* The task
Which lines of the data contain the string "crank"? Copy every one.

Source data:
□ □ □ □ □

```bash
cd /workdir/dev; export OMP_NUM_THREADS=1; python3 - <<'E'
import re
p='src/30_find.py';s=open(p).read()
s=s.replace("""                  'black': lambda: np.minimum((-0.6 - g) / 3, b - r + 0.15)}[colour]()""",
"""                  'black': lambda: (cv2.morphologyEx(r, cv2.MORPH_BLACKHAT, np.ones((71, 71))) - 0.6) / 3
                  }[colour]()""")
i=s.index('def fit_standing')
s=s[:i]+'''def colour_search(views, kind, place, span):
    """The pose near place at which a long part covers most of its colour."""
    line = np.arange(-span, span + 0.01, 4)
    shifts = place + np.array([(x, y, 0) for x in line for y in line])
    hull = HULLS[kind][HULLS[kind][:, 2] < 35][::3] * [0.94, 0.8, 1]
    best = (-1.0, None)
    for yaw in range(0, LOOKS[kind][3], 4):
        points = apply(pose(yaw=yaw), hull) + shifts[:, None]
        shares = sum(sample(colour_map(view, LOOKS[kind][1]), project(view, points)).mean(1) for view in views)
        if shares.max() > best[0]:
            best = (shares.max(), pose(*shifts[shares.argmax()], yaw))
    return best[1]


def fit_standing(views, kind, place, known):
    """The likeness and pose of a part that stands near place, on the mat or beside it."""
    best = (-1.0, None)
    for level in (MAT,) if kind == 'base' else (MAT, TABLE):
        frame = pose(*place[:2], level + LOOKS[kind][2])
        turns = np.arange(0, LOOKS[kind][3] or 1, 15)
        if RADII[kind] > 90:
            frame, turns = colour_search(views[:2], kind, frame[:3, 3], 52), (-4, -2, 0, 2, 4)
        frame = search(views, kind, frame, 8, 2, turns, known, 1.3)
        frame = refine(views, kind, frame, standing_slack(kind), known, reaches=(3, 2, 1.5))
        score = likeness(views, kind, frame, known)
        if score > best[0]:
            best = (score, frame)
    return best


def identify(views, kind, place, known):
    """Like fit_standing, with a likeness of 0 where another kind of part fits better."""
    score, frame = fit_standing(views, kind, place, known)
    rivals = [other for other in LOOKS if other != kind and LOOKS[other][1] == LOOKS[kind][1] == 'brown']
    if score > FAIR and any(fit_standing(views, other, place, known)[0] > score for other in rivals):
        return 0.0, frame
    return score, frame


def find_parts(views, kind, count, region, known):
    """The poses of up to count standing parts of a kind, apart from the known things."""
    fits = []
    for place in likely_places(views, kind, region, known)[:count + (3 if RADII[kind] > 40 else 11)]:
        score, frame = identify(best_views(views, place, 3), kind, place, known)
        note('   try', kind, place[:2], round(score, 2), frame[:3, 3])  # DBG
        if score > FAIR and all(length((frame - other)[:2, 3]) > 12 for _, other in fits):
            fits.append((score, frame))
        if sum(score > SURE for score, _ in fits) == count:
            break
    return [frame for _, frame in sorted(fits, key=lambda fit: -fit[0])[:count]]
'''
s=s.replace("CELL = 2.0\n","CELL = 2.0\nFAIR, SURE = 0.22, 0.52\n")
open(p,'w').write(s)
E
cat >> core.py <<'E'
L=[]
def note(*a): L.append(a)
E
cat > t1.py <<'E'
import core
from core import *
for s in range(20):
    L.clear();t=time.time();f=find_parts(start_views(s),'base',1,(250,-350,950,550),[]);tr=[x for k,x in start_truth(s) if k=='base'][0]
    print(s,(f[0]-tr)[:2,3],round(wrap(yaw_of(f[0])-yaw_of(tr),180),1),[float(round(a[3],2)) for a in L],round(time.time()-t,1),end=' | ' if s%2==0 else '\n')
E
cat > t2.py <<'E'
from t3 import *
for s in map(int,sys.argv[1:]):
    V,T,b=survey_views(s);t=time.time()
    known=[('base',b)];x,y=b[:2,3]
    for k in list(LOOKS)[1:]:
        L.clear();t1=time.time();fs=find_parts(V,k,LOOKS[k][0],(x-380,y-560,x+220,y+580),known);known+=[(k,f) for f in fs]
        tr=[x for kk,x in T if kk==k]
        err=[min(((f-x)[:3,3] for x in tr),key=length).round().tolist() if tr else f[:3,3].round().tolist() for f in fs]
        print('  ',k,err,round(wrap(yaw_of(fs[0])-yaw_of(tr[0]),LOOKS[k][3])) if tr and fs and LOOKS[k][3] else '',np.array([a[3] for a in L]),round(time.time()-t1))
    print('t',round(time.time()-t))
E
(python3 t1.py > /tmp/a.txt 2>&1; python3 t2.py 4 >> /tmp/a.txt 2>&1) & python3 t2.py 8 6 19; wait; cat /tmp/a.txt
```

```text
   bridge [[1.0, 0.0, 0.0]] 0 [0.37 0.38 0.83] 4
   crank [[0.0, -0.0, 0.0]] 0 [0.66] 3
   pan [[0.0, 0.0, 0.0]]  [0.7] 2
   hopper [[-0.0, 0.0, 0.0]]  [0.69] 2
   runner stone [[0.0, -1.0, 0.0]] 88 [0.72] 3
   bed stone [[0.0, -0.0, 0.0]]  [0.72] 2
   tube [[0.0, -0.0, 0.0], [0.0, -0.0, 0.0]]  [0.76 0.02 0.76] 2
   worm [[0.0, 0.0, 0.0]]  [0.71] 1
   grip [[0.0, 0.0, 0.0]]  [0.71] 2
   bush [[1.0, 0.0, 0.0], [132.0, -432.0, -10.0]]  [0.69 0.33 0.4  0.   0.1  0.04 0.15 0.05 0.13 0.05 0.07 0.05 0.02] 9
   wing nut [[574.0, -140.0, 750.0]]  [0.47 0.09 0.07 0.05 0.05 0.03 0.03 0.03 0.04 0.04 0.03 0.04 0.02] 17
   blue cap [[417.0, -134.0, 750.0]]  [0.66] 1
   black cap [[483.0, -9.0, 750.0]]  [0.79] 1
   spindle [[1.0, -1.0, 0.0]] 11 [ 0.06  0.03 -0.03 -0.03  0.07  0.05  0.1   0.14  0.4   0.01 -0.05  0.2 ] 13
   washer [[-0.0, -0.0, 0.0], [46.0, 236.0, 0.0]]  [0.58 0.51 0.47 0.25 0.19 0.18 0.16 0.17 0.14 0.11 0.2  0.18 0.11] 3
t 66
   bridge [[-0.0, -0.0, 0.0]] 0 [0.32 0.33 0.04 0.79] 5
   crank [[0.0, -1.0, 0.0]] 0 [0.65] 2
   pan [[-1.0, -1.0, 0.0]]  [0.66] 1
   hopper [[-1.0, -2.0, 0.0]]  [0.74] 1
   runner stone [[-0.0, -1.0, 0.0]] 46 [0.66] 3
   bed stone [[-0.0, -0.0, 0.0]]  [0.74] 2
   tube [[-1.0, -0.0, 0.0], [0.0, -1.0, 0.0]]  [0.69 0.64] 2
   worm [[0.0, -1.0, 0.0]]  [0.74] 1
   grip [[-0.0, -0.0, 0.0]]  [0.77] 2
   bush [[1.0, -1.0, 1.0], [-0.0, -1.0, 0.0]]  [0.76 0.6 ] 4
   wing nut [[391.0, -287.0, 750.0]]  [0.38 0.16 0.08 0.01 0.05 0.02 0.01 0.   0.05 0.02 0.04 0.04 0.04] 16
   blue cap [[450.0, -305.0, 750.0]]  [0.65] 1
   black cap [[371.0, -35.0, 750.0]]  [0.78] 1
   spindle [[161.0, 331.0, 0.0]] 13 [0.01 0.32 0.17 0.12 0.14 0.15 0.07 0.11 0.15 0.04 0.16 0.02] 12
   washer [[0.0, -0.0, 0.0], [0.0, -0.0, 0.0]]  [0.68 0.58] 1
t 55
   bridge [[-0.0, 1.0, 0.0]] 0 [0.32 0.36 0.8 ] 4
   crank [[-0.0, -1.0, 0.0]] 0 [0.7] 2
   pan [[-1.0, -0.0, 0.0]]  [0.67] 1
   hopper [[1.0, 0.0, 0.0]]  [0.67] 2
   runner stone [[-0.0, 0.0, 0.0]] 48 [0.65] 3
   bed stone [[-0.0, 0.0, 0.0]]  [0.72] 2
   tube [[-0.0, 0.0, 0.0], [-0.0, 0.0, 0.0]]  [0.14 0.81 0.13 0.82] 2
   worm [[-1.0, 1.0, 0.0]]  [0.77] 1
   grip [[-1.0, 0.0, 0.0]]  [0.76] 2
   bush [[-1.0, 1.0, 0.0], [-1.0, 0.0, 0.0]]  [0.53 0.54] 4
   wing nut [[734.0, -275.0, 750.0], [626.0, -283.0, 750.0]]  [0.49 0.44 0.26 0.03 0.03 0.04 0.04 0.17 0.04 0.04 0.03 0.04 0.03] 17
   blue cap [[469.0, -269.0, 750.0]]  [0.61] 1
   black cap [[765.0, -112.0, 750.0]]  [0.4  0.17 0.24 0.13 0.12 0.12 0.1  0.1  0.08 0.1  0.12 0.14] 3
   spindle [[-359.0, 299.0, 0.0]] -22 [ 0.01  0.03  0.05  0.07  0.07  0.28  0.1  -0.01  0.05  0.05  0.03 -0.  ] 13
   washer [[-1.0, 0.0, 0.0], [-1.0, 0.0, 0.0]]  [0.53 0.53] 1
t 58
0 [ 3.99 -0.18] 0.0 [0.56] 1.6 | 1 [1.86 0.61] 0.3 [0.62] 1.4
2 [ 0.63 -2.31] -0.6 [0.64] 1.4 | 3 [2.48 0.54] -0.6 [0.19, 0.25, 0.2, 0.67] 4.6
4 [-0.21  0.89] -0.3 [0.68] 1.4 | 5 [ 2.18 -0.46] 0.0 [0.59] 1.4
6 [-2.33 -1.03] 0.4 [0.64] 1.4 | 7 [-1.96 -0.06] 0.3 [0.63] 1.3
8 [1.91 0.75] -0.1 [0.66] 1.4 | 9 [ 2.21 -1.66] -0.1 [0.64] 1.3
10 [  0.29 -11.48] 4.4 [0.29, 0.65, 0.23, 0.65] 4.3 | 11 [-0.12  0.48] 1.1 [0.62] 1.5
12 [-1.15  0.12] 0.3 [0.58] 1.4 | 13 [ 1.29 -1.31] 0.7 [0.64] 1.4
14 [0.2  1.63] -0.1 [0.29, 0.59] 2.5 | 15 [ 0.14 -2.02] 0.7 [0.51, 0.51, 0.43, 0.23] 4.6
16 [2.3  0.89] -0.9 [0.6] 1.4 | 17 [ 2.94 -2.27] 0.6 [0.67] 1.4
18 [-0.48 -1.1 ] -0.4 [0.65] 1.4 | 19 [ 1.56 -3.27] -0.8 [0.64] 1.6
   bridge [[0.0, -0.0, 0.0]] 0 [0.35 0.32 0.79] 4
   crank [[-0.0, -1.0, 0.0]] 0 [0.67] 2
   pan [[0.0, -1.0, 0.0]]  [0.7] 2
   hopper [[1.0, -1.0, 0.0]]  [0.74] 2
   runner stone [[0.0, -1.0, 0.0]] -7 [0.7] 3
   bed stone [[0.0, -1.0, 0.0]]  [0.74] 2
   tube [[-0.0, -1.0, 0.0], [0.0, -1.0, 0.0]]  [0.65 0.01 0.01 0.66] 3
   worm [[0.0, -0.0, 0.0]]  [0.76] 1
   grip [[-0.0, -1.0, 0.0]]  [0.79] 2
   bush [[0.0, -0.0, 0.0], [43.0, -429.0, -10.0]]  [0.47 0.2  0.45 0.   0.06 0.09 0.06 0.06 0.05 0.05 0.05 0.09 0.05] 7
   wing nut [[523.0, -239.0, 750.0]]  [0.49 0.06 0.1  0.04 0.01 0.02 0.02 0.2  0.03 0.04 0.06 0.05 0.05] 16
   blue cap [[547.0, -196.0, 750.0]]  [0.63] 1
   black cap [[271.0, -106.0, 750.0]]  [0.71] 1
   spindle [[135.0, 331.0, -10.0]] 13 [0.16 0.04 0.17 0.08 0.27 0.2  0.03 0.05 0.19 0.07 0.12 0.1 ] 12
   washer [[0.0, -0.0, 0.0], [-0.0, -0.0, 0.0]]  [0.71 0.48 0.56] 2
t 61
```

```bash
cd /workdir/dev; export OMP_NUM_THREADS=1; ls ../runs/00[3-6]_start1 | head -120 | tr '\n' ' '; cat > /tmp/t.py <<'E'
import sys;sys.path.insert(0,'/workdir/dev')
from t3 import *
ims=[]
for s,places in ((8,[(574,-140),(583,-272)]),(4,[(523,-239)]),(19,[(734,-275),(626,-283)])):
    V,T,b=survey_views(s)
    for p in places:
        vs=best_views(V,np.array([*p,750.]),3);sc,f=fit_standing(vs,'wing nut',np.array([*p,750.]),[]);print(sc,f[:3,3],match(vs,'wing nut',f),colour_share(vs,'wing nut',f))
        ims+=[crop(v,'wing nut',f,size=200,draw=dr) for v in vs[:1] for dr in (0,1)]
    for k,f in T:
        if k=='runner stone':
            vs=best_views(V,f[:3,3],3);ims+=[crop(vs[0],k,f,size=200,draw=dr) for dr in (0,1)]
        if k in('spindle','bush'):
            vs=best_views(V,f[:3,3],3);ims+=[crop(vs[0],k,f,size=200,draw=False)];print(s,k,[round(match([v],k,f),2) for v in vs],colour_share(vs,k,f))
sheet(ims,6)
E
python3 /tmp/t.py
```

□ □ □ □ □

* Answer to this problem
   crank [[0.0, -0.0, 0.0]] 0 [0.66] 3
   crank [[0.0, -1.0, 0.0]] 0 [0.65] 2
   crank [[-0.0, -1.0, 0.0]] 0 [0.7] 2
   crank [[-0.0, -1.0, 0.0]] 0 [0.67] 2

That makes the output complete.